Quem vê o que não queremos ver

É um trabalho sujo mas alguém tem de o fazer: ver e apagar imagens de actos hediondos, incluindo pedofilia, para manter a Internet limpa. Só que os efeitos psicológicos podem ser severos. Nos Estados Unidos, dois funcionários levaram a Microsoft a tribunal.

Foto
KACPER PEMPEL/REUTERS

É fácil deparar-nos com conteúdo impróprio na Internet: imagens de sexo que não deveriam estar acessíveis a menores, insultos racistas, propaganda extremista, vídeos de crimes e atentados. Mas muito mais fica por ver porque é eliminado antes de chegar aos nossos feeds sociais ou de aparecer nos resultados das nossas pesquisas. Ao contrário do que se possa pensar, na maior parte das vezes não é um software sofisticado que detecta e apaga conteúdos impróprios. A tarefa é executada diligentemente por pessoas que trabalham para gigantes como a Google ou o Facebook. E que vêem o pior da Internet para que nós não o façamos: desde vídeos de tortura publicados por grupos terroristas até imagens de abuso, violação e morte de crianças.

Esta semana, o anonimato terminou para mais dois destes guardiões invisíveis e ficámos a saber um pouco mais do preço que pagamos para ter uma Internet mais limpa. Henry Soto e Greg Blauert, dois cidadãos norte-americanos, apresentaram uma queixa num tribunal do estado de Washington contra o antigo empregador, a Microsoft, que responsabilizam pelo stress pós-traumático que alegam sofrer. Os funcionários, cuja queixa é citada pelo Guardian, dizem não ter sido alertados sobre o elevado grau de violência das imagens vistas no desempenho das suas funções. O impacto psicológico da tarefa será tão grave que se tornou impossível utilizar um computador ou estar ao pé de uma criança sem sofrer ataques de pânico. Depressão, ansiedade, insónias, pesadelos, choro compulsivo e a memória persistente das imagens dos abusos são alguns dos efeitos apontados.

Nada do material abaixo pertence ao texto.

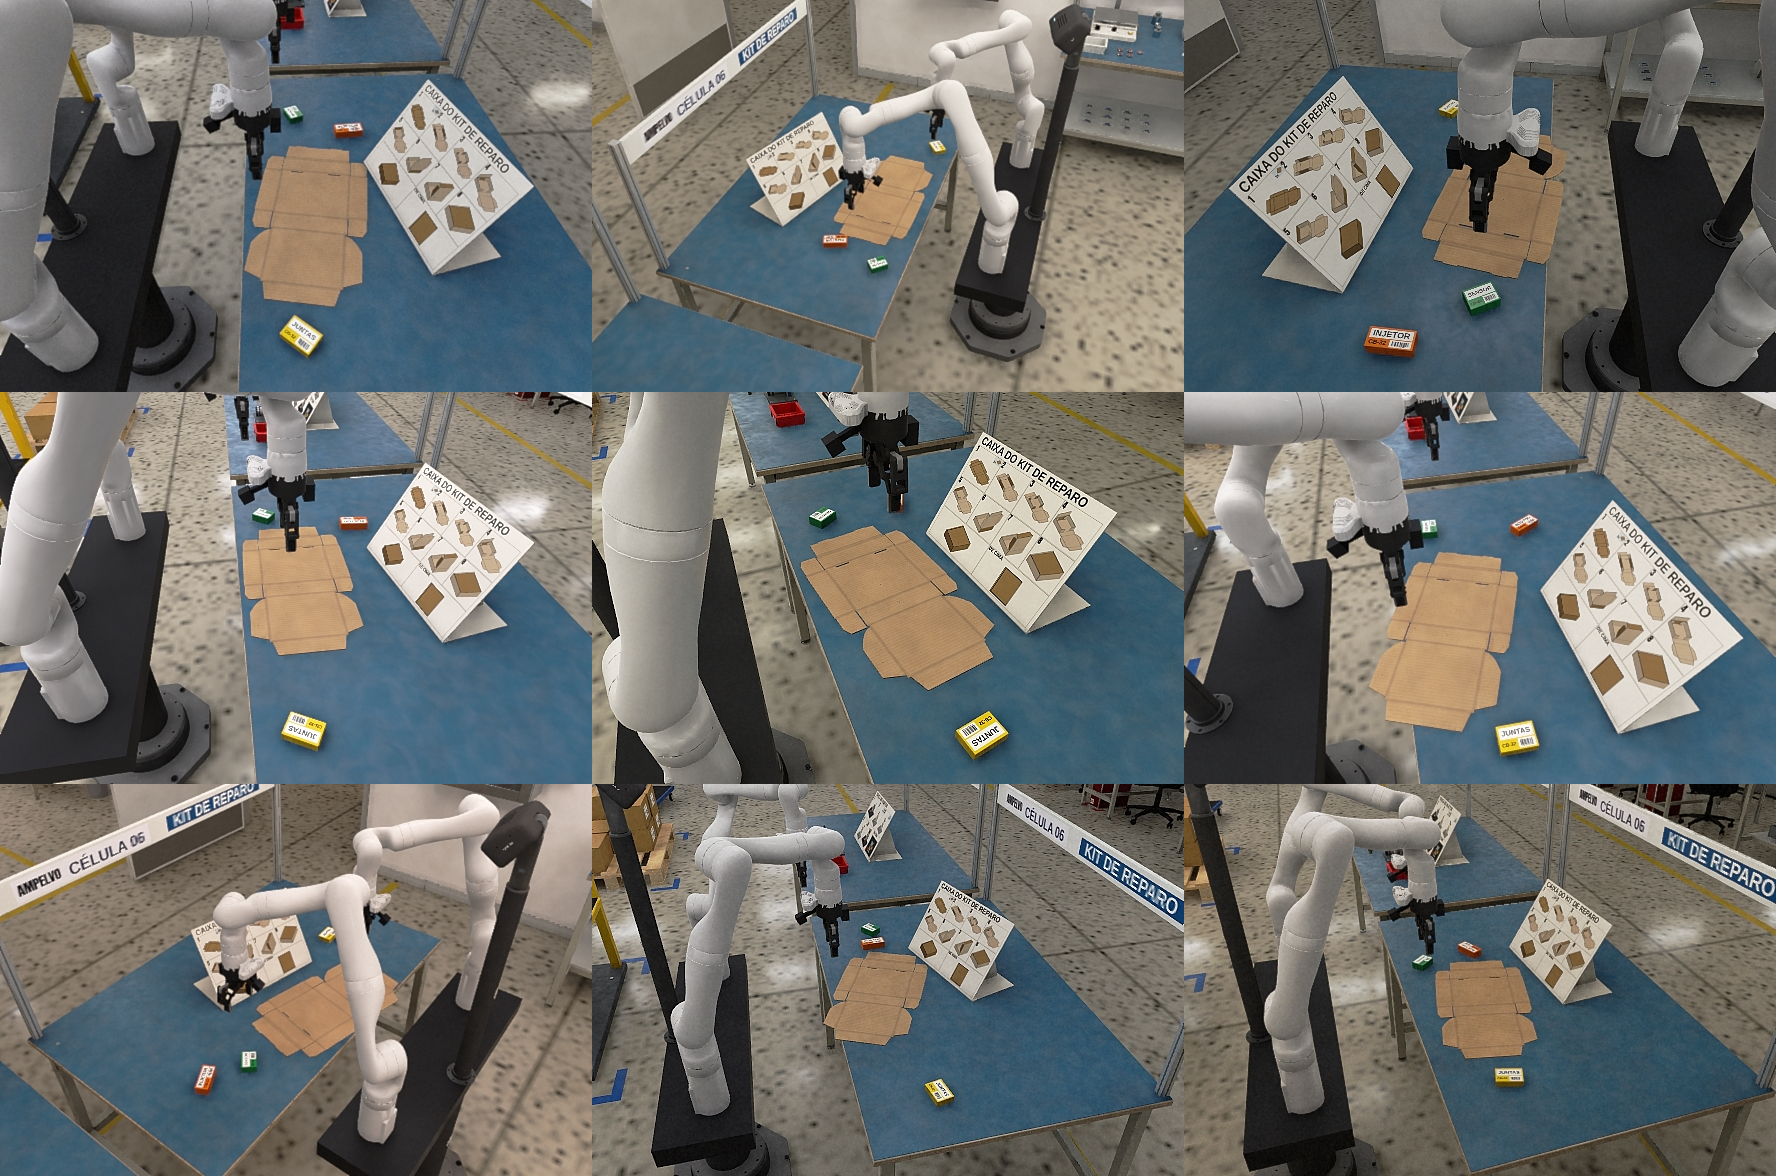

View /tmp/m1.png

“É horrendo. É suficientemente mau ver uma criança ser sexualmente abusada. Mas depois há assassínios. Fazem coisas indescritíveis a estas crianças”, disse ao Guardian Ben Wells, um dos advogados no processo. Soto, que sofreu um esgotamento em 2013, acusa a empresa de não ter facilitado a transferência para outro departamento, o que só terá acontecido no ano seguinte.

A Microsoft nega a ausência de protecção para os membros das equipas de moderação de conteúdos e afirma que disponibiliza apoio psicológico mensal e que limita o tempo de exposição dos trabalhadores a imagens impróprias. Outro mecanismo de segurança passa pela desfocagem de fotografias e vídeos e a eliminação do cor e do som, de modo a reduzir o impacto visual.

Wells, no entanto, diz que a Microsoft e outras empresas do sector têm de fazer um esforço maior para proteger “pessoas que fazem um trabalho heróico” e que “salvam vidas de crianças” e “colocam pessoas na prisão”.

O processo poderá ter implicações para toda a indústria. Até lá, permanecerá uma área de negócio pouco regulada que, segundo o New York Times, gera “milhões” para uma rede infindável de empresas subcontratadas pelos principais gigantes da Internet, dos Estados Unidos às Filipinas, onde um número desconhecido de trabalhadores anónimos continuará a ver e a ocultar o pior da humanidade. Guardando-o na memória.